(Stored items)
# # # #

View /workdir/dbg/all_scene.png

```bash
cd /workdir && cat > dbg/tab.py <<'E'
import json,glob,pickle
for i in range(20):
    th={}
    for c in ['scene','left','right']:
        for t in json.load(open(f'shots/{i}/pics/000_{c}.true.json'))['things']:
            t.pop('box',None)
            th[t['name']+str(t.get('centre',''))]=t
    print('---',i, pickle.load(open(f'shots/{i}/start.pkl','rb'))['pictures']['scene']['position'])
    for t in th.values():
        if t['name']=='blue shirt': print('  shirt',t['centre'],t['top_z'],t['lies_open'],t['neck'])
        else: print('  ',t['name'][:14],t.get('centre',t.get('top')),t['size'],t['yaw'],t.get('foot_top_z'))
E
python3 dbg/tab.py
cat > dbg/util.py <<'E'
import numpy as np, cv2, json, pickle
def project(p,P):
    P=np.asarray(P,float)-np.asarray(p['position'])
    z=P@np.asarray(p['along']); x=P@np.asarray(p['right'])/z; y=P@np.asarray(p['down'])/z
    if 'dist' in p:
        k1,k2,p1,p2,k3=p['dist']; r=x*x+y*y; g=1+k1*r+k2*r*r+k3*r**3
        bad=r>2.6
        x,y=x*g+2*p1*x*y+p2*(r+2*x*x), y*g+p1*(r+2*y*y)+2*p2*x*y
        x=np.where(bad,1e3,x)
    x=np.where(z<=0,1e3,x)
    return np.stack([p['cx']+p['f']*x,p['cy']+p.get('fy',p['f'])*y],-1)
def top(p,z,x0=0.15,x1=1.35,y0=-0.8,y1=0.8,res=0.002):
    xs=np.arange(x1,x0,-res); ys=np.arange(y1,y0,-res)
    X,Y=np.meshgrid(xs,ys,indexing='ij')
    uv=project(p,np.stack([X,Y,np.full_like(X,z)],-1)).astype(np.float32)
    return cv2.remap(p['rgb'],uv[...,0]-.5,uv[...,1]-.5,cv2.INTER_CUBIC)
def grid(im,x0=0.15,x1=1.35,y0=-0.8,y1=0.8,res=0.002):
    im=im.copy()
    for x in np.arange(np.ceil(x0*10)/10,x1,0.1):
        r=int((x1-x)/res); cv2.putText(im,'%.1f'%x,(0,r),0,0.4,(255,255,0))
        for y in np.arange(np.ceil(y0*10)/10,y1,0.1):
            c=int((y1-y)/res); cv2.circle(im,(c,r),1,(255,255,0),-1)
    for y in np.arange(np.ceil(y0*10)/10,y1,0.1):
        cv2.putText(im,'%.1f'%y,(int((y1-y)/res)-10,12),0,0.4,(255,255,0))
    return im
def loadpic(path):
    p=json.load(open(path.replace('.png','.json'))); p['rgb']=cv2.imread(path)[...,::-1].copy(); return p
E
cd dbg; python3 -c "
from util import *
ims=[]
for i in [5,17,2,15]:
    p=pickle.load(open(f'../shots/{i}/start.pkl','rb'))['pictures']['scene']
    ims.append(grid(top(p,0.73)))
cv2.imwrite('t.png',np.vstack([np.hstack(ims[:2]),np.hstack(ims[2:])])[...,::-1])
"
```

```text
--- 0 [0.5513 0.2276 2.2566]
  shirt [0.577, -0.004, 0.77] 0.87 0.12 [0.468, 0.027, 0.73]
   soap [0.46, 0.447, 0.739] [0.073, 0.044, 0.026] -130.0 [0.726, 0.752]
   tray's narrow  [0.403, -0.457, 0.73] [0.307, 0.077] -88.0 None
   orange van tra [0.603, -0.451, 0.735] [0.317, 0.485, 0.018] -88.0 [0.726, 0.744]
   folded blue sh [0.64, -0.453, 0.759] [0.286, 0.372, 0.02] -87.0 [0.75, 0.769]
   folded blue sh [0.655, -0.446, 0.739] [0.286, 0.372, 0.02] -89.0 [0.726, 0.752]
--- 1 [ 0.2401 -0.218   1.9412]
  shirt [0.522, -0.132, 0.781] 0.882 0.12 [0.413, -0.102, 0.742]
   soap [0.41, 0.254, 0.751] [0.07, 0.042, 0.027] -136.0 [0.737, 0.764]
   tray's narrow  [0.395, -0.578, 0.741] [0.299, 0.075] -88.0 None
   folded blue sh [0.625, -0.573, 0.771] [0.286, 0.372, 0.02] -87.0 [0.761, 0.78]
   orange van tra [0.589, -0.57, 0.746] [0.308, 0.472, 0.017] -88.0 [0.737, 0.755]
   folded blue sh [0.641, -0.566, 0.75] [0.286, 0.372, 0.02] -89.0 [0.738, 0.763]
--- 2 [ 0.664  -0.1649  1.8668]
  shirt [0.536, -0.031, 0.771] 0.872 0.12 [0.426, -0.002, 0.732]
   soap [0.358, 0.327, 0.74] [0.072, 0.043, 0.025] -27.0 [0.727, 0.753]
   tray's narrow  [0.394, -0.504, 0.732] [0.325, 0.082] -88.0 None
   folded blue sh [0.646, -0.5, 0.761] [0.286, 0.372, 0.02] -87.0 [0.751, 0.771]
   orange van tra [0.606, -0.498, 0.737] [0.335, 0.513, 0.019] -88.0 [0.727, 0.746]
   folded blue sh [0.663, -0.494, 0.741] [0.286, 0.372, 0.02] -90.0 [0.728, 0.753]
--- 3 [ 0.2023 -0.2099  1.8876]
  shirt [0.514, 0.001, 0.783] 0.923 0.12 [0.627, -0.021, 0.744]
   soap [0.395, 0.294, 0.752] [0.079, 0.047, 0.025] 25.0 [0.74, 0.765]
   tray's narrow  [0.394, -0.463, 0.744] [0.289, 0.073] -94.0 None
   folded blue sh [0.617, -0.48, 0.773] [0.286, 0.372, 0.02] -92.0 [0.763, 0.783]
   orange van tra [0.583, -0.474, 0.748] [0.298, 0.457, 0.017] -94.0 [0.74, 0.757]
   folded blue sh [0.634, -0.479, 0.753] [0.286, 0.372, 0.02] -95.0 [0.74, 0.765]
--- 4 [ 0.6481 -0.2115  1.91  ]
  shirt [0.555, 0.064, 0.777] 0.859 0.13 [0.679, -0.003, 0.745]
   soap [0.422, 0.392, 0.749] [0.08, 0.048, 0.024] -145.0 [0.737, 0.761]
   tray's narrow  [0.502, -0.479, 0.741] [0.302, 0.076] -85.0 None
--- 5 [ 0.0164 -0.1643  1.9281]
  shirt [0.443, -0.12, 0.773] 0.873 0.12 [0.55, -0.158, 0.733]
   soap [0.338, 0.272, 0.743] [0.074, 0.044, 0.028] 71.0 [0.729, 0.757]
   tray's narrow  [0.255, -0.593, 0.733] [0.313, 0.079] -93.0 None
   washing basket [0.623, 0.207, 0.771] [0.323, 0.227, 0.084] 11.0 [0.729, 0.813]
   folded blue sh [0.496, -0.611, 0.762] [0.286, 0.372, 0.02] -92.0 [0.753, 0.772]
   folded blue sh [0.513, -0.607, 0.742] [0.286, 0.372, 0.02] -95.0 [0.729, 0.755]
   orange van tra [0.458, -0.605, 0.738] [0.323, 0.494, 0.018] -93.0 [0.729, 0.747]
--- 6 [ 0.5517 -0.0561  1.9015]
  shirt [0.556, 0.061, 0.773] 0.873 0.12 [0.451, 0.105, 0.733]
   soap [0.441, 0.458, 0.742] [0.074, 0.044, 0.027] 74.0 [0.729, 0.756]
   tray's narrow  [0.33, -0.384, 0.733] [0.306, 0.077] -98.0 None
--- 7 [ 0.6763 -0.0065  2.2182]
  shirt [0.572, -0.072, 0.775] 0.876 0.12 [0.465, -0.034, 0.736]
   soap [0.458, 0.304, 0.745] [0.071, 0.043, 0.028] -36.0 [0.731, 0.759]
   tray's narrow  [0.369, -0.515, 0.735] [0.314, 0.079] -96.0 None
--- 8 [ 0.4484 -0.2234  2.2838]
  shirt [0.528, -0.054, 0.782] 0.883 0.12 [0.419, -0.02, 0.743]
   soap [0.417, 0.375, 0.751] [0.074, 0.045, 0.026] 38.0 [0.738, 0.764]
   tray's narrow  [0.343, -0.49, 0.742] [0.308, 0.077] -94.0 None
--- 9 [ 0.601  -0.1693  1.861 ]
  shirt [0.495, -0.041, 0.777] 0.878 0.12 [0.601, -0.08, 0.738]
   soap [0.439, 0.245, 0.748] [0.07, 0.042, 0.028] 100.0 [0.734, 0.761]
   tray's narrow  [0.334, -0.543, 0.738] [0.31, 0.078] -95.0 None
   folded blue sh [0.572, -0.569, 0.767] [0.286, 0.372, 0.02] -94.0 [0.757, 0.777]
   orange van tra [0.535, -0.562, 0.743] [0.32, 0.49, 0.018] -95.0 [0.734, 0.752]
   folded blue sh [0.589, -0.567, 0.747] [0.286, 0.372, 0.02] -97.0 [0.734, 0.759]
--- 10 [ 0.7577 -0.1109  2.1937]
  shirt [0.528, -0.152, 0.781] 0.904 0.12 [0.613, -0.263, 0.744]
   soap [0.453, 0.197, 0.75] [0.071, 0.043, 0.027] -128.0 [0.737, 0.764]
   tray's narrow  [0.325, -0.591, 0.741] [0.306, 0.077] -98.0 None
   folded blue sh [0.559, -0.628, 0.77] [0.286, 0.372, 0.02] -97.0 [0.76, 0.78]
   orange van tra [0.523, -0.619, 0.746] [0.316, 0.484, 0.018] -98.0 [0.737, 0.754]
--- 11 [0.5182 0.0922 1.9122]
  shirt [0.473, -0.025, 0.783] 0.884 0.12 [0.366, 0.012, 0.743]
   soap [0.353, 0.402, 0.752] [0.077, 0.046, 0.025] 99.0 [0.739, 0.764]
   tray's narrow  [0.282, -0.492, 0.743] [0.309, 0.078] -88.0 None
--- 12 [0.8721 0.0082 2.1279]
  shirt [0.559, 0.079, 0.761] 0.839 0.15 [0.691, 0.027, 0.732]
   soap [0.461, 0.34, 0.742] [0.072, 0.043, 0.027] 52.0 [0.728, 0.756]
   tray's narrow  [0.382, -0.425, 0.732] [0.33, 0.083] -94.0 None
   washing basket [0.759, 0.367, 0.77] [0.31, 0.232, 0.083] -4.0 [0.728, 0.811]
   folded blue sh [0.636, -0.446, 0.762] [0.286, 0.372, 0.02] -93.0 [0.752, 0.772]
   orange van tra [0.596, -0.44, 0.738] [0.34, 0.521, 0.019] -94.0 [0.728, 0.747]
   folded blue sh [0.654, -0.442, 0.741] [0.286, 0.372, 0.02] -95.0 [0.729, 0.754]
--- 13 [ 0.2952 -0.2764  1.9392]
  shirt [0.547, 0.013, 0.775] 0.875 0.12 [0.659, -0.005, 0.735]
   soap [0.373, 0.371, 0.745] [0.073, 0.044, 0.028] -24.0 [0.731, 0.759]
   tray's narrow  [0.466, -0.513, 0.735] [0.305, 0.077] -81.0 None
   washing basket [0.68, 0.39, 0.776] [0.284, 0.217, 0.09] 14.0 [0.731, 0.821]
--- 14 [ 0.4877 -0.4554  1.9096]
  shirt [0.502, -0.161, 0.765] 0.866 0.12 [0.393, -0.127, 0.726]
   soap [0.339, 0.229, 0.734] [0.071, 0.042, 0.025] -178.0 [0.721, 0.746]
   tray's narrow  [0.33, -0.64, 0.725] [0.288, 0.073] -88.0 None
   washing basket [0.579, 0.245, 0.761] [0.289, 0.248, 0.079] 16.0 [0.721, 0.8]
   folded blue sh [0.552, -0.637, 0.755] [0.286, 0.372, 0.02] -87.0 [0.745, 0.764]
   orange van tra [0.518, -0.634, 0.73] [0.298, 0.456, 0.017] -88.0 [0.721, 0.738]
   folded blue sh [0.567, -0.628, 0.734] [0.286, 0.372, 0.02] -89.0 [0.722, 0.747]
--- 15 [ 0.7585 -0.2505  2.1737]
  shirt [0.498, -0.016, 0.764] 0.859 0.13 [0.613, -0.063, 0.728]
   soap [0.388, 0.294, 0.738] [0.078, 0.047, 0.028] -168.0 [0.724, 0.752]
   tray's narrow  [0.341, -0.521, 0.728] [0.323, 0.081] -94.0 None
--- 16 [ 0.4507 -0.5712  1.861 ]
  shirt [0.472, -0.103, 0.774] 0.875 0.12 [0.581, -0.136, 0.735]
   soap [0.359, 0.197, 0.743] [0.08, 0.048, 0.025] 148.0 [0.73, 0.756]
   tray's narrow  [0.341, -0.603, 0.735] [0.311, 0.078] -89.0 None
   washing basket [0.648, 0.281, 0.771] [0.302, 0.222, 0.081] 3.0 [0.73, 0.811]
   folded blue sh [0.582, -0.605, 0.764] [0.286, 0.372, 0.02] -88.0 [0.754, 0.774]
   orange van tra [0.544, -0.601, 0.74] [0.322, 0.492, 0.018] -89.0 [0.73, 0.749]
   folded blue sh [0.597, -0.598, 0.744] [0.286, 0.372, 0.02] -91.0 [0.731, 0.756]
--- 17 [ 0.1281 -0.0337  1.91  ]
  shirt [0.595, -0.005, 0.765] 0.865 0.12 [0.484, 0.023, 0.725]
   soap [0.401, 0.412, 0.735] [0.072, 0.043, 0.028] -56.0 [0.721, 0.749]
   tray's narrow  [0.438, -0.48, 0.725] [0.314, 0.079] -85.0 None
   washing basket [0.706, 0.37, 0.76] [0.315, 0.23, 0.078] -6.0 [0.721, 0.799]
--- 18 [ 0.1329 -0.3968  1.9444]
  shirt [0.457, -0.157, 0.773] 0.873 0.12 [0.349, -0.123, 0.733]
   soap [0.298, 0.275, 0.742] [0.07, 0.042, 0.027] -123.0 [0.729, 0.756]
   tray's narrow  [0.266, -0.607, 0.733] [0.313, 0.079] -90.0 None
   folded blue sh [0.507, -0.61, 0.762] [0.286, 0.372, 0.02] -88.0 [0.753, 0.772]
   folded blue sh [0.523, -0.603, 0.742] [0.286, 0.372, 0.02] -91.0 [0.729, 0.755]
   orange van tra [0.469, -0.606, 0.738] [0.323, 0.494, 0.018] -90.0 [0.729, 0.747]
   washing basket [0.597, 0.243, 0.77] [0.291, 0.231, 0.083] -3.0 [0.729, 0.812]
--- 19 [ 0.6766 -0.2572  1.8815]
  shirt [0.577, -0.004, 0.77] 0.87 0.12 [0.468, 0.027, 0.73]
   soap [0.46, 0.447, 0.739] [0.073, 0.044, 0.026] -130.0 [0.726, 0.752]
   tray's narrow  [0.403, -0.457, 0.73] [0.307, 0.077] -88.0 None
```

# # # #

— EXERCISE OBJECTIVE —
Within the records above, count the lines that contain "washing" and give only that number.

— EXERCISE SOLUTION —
7